秋華賞以降にも繋がるレース
夏競馬も終わりいよいよ秋競馬が開幕。中山競馬場では秋華賞トライアルの紫苑Sが行われる。
2016年の重賞昇格以降、18年1着のノームコアはその後ヴィクトリアマイルMや香港カップを勝利。17年勝ち馬ディアドラは勢いそのまま秋華賞も制し、19年にはイギリスGⅠナッソーSを勝利した。他にも16年の2着馬ヴィブロスが翌年ドバイターフを制するなど、世界で活躍する馬を輩出している。

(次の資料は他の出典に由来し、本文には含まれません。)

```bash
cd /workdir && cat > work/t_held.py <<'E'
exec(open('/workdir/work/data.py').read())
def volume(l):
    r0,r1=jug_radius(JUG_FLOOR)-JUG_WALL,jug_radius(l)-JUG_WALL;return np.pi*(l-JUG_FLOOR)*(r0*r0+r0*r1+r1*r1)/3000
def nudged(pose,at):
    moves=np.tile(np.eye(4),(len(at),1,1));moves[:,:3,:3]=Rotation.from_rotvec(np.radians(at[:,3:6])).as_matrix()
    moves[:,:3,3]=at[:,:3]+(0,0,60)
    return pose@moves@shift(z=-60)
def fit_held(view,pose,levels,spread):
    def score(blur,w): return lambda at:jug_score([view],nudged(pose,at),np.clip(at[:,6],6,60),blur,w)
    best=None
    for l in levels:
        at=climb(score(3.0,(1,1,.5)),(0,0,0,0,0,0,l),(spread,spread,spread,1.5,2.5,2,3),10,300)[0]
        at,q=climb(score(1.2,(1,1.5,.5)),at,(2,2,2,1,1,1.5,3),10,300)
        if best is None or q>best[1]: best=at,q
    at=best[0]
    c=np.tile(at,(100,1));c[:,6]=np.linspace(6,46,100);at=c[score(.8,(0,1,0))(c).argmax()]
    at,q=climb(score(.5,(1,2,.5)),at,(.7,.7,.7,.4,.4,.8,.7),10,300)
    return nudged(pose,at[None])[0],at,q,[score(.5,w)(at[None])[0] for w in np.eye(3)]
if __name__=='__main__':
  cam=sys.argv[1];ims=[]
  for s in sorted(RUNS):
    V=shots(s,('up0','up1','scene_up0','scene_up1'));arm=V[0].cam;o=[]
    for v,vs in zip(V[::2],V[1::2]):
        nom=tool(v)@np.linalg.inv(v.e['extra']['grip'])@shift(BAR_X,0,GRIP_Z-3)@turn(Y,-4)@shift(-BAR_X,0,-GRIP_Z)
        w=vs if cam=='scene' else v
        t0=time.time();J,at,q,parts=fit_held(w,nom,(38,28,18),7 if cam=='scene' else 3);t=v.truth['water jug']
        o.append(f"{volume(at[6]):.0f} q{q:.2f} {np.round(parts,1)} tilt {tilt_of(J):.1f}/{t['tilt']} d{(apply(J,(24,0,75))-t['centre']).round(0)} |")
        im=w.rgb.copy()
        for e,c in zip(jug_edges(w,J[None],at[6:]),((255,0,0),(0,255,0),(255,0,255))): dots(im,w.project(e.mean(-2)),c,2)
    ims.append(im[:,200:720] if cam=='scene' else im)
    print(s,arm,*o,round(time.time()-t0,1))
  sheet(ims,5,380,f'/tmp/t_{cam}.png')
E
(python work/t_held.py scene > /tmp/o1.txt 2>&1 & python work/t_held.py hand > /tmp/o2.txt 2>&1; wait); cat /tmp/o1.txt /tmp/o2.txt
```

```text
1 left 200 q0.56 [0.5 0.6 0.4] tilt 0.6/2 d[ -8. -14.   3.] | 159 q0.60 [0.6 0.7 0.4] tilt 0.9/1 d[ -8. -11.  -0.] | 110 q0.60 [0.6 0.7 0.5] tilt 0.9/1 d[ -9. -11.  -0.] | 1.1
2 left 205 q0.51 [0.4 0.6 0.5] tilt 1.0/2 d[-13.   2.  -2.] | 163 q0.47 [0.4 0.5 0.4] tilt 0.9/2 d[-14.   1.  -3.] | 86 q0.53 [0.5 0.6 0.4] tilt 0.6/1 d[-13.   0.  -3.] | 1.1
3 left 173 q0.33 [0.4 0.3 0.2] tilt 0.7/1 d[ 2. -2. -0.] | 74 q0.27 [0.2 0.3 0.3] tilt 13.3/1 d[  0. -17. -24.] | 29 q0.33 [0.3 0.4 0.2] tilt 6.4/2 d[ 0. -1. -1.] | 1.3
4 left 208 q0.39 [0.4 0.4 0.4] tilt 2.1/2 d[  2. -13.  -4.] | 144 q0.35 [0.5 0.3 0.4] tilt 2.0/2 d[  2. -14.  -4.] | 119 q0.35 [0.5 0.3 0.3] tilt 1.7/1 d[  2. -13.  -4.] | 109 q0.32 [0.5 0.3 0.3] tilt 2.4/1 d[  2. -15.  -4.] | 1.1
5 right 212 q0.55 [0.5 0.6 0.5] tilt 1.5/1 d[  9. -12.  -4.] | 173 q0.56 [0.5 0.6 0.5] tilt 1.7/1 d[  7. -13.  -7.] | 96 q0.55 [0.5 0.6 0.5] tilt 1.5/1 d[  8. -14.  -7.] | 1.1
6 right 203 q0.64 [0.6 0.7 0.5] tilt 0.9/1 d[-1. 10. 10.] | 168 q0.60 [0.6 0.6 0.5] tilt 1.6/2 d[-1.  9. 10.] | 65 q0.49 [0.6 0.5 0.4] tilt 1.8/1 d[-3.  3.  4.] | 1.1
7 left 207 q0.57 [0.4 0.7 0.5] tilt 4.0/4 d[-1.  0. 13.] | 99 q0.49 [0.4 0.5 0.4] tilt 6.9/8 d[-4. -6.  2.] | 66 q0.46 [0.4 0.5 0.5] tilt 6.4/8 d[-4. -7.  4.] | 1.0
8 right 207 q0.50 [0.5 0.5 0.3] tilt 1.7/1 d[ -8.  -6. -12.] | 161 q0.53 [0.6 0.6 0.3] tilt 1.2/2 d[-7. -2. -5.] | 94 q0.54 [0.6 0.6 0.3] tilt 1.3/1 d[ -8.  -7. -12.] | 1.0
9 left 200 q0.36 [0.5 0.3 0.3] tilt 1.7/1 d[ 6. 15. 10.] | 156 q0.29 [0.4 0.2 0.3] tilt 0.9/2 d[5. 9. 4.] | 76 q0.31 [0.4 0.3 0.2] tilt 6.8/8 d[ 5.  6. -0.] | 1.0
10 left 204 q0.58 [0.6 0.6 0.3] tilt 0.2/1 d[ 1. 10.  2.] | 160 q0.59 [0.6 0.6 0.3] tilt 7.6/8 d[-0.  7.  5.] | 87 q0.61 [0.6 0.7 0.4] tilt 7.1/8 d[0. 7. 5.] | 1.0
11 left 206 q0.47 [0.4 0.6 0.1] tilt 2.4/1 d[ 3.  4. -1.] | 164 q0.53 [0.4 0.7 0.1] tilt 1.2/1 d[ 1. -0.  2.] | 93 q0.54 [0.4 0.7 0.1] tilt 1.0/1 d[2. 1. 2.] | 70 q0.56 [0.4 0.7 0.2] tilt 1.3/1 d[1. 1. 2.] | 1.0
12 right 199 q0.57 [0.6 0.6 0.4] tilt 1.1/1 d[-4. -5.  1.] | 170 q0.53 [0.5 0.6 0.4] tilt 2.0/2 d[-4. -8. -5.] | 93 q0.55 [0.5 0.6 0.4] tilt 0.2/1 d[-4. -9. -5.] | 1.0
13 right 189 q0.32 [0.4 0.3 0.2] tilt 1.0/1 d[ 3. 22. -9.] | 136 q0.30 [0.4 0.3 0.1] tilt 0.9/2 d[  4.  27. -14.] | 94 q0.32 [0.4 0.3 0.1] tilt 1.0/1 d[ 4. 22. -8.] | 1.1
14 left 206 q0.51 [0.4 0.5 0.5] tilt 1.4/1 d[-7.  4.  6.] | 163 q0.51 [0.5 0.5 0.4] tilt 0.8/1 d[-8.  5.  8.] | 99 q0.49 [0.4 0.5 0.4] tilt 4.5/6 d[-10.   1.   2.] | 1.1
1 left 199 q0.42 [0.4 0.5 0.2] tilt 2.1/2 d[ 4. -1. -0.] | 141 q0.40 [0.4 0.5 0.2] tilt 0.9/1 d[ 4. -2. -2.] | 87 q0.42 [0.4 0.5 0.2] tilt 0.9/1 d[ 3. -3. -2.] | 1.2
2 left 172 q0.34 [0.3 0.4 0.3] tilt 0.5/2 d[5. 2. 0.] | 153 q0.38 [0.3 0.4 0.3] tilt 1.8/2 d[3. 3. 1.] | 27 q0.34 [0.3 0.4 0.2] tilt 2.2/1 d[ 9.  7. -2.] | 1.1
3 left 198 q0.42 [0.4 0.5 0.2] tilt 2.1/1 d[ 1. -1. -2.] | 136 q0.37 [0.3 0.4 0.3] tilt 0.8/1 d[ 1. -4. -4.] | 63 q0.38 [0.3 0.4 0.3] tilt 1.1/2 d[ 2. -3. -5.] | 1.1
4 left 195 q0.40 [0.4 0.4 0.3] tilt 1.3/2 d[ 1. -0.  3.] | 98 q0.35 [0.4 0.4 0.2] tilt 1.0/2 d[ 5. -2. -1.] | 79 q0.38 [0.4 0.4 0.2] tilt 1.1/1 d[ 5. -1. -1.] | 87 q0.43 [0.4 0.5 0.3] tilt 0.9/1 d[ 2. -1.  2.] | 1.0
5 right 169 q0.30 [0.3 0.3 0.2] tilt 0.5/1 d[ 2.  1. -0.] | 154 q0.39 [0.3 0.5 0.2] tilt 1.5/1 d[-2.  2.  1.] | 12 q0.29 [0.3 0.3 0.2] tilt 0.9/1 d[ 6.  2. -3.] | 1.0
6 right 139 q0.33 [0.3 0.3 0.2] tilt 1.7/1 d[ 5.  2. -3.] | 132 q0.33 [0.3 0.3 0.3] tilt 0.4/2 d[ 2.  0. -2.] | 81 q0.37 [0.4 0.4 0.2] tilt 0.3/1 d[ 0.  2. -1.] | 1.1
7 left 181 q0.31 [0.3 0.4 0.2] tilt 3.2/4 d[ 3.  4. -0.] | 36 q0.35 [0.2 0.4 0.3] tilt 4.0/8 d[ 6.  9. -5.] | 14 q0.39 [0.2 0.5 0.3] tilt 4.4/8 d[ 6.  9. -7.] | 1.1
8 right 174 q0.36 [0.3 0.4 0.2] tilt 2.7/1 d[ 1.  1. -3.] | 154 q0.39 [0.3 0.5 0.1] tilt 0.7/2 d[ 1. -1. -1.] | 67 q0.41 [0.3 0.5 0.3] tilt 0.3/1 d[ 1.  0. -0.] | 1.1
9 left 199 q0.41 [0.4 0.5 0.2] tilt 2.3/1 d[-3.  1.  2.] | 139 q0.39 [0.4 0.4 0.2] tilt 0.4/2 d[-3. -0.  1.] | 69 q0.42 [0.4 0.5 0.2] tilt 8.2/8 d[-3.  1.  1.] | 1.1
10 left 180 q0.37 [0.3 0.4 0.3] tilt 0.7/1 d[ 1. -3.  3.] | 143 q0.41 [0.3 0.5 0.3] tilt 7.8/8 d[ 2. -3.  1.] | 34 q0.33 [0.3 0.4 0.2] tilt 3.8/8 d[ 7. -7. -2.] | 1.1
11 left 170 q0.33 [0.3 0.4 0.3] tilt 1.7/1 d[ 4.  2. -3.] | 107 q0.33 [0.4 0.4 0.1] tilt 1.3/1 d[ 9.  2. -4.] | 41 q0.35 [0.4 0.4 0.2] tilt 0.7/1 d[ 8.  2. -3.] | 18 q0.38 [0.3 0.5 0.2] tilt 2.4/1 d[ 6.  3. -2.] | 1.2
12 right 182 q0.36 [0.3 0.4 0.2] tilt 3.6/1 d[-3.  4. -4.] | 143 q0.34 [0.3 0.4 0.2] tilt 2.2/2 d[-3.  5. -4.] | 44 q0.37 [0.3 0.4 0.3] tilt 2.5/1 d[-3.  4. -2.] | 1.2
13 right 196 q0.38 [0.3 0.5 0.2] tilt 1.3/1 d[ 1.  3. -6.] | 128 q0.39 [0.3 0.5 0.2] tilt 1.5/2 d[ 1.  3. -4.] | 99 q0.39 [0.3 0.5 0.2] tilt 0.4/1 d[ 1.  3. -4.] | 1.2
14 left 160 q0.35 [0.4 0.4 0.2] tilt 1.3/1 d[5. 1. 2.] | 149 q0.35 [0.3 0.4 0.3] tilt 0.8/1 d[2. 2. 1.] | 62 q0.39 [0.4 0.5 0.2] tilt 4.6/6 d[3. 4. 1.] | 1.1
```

今年もオークス3着ハギノピリナやフラワーC勝ち馬ホウオウイクセルら春の実績馬と、夏の上がり馬エイシンチラーや2戦2勝の良血馬エクランドールなどが出走予定。過去10年のデータを見ながら勝ち馬を紐解いていく。(14年は新潟開催)
先行馬が連対率・複勝率でトップ
まずは過去10年の脚質別成績を見ていく(2014年は新潟開催のため含めず)。先行馬が【3-3-4-21】で勝率9.7%、連対率19.4%、複勝率32.3%。連対率と複勝率でトップ。
差し馬が【4-6-4-52】と、先行馬と差し馬だけで3着内馬24頭、つまり9割を占める。逃げや追込みなど極端な競馬をする馬は馬券に絡む可能性が低く、敬遠したい。
続いて人気別成績を見ていく。1番人気は【3-2-1-4】で勝率30.0%、連対率50.0%、複勝率60.0%と安定。重賞になった近5年では【2-1-1-1】と更に好成績。今年はどの馬になるか読みづらいメンバーだが、春の実績馬でも夏の上がり馬でも1番人気は抑えておきたい。
前走1着馬が最多4勝
次に前走の着順別成績を見てみる。前走1着馬が【4-4-3-37】と最多の4勝を挙げており、内訳は2勝クラスを勝ってきた馬が1勝、1勝クラス勝ち直後が3頭。条件戦勝ちの勢いは侮れない。一方、前走6着以下から紫苑Sで3着内に巻き返した馬のほとんどが前走GⅠ出走馬で、直近の5頭はいずれもオークス組。GⅠ以外を大きく負けているような馬は割引が必要だ。
これに関連して前走クラス別成績を見てみると、1勝クラスが【3-3-4-57】、2勝クラスが【3-3-1-20】で計6勝。前者のエクランドール、後者のエイシンチラーともに問題ない。実績馬の方はというとオークスなど前走GⅠ組【3-2-4-27】、2勝クラス組より若干だが好走率が劣る。当然ながらこちらの方が人気になるため、回収率も微妙。今年はオークス3着ハギノピリナあたりもいるが、データ的にはいまひとつ妙味に欠ける。
レース間隔別でも見てみると、夏を休養に充てた馬が中心の中9~24週が【5-3-7-71】と勝利数は多い。ただ、出走頭数が多いため勝率や連対率は強調できない。むしろ夏に勝ち上がってきた馬の方が数字上はわずかながら優勢。しかも、こちらの組は前走大敗馬をまとめて割り引けるため狙いやすいという事情もある。
まとめ
上記のデータをもとに2頭を推奨する。
一頭目はエイシンチラー。前走は芝1800mの2勝クラスを勝利。夏に2連勝を飾り着実にステップアップしてきた。前走は上がり最速で追い込み1着。前々走は先行しての1着と脚質の自在性も魅力。中3週での出走も好感が持てる。
二頭目は2戦2勝のエクランドールを推奨する。全兄にフィエールマンがいる良血馬で前走は芝2000mの1勝クラスを勝利。約4か月の休養明けになるが、これもこの血統らしいというべきか。春からの成長が見込まれる。中山は初出走となるが、先行できる脚質もプラス材料だ。
人気が予想されるオークス3着馬ハギノピリナはデータ的にやや厳しい。オークスは17番手から追いこんできた同馬にとって、小回りで直線も短い中山、先行・差しが絶対有利な条件が合うとは考えにくい。大番狂わせを演じた前走だが、それ以上の結果を期待するのは難しいのではないだろうか。